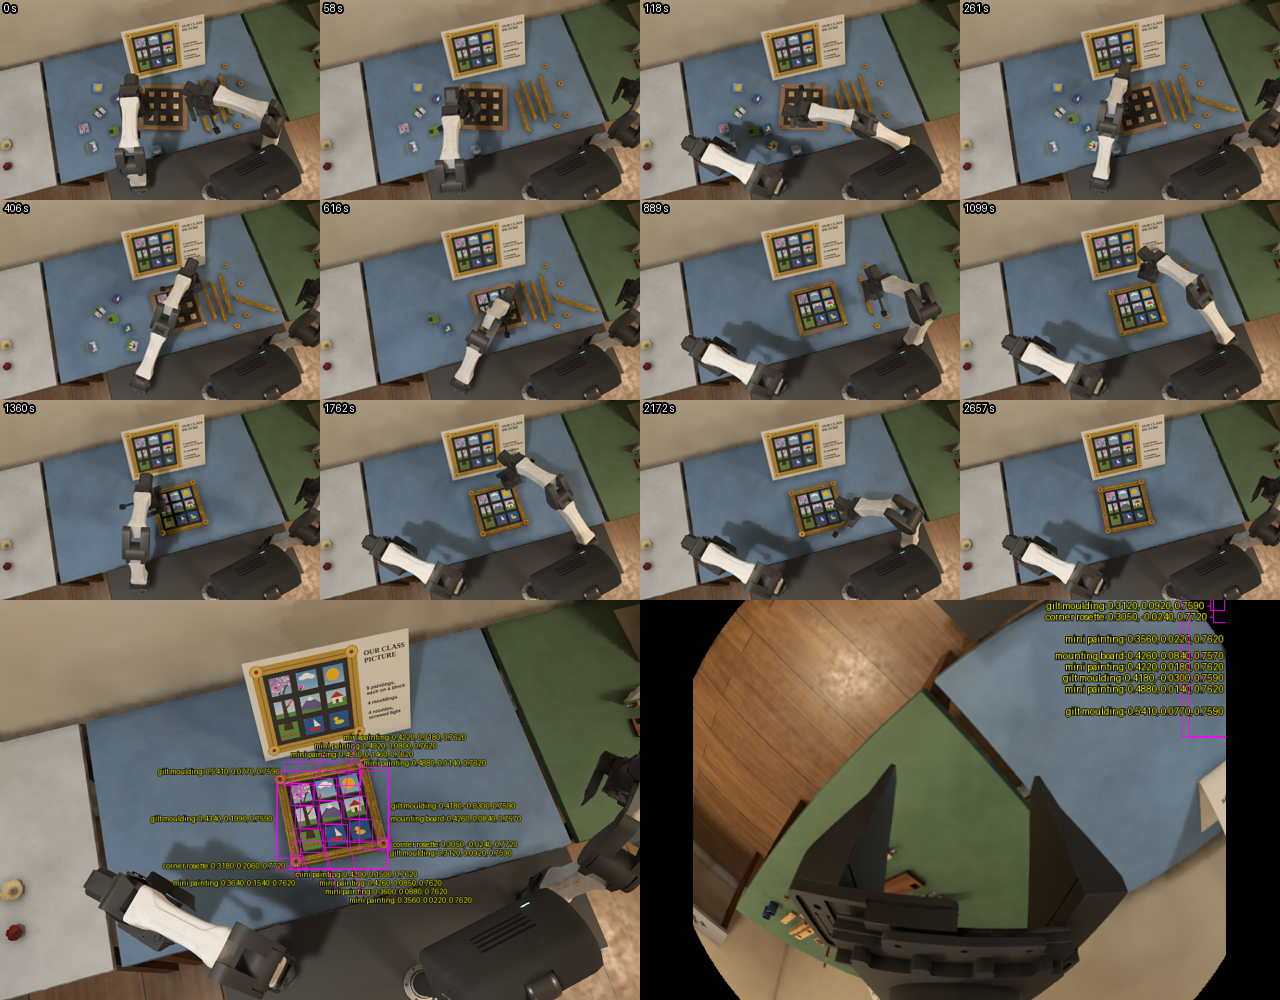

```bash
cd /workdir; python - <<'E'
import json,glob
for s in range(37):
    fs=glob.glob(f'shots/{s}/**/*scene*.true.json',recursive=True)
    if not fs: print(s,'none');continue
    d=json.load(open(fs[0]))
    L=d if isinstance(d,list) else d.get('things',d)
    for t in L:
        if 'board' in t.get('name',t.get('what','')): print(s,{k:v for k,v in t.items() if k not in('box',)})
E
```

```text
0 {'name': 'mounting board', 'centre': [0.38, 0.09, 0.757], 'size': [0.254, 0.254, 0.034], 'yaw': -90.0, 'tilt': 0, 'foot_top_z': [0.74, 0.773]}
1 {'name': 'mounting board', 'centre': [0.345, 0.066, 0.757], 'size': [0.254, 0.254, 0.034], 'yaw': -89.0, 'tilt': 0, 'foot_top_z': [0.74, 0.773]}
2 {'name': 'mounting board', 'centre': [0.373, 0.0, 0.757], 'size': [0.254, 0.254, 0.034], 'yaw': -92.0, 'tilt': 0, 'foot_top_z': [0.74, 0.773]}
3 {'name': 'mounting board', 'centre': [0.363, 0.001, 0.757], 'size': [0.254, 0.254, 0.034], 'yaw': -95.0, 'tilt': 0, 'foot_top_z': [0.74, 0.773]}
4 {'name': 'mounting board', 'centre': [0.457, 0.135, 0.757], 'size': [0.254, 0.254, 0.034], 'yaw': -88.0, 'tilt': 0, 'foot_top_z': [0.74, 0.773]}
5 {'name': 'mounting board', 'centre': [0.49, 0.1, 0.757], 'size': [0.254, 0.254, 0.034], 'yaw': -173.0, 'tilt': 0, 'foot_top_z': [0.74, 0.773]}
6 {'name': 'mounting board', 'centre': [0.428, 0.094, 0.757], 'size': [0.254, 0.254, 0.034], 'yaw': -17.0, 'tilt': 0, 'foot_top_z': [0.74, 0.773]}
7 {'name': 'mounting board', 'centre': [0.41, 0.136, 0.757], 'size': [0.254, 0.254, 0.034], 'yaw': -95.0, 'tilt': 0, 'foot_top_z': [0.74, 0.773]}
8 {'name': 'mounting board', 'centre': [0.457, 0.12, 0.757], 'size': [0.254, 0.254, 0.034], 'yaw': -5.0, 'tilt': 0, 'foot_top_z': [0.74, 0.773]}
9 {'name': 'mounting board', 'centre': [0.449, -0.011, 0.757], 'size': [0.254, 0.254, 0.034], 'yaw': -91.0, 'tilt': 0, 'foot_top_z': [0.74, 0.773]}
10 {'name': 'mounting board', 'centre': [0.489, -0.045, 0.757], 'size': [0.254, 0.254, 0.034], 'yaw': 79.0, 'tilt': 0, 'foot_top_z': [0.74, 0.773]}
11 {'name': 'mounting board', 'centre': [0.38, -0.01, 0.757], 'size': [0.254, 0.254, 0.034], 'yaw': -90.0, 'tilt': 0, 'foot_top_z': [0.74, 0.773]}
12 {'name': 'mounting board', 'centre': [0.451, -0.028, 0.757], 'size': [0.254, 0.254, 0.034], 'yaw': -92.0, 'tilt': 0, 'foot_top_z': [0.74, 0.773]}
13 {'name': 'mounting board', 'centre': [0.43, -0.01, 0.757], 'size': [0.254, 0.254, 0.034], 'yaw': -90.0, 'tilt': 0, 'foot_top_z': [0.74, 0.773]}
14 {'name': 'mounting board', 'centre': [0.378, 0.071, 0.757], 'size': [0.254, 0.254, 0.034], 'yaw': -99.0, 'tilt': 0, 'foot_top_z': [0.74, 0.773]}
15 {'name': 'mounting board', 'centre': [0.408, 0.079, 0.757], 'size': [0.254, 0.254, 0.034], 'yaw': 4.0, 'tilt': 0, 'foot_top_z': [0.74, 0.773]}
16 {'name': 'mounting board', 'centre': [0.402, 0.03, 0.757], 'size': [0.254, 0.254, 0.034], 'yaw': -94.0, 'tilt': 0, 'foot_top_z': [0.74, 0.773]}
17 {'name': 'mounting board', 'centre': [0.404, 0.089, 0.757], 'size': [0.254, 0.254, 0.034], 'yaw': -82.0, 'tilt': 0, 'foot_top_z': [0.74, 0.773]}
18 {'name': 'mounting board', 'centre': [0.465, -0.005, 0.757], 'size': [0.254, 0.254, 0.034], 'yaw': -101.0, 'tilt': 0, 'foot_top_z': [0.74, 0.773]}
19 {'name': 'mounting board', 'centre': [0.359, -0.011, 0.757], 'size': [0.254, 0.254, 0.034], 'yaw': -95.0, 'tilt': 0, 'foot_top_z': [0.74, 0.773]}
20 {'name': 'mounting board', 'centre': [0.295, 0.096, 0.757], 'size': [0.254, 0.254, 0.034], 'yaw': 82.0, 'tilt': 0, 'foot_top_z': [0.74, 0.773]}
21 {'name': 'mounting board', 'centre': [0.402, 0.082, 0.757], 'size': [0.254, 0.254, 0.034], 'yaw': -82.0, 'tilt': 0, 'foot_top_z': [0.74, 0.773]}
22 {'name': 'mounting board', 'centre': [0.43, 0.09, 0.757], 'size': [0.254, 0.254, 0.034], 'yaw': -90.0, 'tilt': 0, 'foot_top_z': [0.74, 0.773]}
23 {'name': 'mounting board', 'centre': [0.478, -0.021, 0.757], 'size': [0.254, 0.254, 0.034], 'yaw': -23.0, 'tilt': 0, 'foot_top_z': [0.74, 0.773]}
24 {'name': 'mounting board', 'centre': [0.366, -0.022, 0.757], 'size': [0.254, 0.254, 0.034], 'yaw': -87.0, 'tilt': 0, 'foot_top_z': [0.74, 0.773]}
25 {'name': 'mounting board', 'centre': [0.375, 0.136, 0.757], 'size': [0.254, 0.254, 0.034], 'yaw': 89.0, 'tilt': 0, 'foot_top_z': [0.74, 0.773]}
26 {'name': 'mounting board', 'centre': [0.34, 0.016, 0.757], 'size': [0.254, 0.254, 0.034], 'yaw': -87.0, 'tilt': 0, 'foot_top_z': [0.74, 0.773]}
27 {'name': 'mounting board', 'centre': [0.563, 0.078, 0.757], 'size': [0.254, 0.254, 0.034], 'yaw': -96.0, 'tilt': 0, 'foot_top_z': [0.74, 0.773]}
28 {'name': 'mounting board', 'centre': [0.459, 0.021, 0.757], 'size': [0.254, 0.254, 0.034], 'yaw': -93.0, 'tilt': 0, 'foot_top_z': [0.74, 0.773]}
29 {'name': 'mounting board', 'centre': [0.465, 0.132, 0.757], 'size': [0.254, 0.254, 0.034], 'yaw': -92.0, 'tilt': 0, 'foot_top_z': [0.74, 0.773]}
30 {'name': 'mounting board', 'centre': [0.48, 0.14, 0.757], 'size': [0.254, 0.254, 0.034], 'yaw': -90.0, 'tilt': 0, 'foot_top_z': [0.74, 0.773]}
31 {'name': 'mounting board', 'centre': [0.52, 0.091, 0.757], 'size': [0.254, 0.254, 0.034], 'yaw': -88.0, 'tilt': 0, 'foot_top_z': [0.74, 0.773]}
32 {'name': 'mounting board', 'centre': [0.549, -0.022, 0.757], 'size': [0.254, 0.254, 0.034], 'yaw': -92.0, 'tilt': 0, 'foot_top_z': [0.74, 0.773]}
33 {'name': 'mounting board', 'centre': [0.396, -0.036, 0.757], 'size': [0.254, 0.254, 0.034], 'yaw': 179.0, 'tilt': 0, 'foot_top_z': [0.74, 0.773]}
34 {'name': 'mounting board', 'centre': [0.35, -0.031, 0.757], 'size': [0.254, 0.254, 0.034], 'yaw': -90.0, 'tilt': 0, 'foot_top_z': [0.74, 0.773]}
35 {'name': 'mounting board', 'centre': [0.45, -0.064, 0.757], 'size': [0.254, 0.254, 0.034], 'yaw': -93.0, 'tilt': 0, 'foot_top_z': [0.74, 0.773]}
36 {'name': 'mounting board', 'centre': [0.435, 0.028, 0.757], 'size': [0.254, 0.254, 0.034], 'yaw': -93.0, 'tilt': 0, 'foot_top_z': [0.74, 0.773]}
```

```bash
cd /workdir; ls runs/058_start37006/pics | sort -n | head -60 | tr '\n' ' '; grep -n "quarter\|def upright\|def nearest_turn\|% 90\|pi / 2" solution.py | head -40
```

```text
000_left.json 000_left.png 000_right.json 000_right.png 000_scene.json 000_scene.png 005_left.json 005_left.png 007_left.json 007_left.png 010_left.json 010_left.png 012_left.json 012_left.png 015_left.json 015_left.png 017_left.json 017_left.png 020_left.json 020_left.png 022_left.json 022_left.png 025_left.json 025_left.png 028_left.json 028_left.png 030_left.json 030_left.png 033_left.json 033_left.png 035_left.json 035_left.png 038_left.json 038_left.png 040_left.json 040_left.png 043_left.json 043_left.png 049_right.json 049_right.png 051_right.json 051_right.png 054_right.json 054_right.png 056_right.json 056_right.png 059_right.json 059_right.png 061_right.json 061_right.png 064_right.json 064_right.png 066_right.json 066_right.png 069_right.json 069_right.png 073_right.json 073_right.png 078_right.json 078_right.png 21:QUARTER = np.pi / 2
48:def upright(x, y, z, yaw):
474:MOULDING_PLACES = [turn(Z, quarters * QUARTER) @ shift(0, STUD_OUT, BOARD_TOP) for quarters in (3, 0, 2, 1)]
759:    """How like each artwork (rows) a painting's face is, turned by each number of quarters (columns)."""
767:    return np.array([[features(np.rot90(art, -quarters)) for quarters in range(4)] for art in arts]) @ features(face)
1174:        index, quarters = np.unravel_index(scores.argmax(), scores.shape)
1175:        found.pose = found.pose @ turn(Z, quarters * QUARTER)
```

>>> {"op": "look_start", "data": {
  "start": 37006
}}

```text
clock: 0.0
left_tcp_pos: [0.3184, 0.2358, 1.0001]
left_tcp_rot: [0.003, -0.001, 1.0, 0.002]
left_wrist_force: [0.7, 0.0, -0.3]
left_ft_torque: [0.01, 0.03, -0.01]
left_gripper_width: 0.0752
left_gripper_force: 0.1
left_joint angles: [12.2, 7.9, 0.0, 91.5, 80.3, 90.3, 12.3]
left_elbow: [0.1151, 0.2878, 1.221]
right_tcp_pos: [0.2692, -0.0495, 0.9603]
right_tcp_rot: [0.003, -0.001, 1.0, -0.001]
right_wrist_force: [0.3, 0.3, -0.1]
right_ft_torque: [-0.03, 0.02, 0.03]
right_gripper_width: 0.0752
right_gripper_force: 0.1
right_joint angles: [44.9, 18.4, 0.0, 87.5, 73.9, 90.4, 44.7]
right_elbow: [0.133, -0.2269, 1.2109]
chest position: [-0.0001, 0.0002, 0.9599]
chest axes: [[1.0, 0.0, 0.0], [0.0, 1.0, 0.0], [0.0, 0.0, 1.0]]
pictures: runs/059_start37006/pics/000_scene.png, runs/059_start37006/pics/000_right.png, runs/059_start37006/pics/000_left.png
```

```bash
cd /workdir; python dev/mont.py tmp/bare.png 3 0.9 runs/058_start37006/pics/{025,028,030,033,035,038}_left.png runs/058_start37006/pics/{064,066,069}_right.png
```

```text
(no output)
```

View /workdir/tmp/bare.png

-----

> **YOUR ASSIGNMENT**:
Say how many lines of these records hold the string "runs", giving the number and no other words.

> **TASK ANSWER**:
3